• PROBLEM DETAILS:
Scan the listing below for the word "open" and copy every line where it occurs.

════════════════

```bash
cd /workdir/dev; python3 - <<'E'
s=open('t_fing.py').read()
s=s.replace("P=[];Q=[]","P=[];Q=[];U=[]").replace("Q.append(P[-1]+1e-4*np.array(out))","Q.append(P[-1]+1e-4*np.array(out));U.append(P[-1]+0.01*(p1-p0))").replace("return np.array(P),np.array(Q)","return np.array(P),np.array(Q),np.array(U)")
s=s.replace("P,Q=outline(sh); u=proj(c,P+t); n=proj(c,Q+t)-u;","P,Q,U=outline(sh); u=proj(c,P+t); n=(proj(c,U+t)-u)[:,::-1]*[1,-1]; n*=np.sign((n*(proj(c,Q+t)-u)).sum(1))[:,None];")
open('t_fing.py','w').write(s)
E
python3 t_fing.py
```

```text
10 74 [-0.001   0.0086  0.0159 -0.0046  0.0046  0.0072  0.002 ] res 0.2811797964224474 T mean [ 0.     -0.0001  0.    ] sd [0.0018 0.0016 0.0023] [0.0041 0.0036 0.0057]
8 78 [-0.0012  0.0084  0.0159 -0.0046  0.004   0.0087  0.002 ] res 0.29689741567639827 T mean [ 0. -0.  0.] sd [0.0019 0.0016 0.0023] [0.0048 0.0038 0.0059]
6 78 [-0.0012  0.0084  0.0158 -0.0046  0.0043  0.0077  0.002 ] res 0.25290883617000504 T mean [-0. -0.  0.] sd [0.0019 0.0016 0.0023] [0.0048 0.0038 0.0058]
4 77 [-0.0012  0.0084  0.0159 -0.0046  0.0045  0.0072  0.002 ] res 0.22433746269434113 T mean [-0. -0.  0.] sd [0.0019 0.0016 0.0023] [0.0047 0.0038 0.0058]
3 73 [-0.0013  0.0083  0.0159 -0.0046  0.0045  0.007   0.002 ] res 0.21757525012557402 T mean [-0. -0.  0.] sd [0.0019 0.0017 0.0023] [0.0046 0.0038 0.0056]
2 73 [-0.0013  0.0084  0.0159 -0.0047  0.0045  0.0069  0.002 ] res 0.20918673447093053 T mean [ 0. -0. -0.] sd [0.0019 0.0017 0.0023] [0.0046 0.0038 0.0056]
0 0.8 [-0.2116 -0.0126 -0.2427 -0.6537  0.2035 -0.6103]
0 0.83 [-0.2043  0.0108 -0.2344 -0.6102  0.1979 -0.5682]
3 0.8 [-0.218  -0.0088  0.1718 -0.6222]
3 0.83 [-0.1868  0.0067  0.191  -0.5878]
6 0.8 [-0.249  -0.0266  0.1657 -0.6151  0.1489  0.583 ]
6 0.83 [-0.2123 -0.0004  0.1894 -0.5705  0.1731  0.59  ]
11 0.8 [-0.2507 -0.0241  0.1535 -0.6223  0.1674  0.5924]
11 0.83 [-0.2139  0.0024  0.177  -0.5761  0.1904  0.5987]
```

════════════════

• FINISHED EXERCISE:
s=open('t_fing.py').read()
open('t_fing.py','w').write(s)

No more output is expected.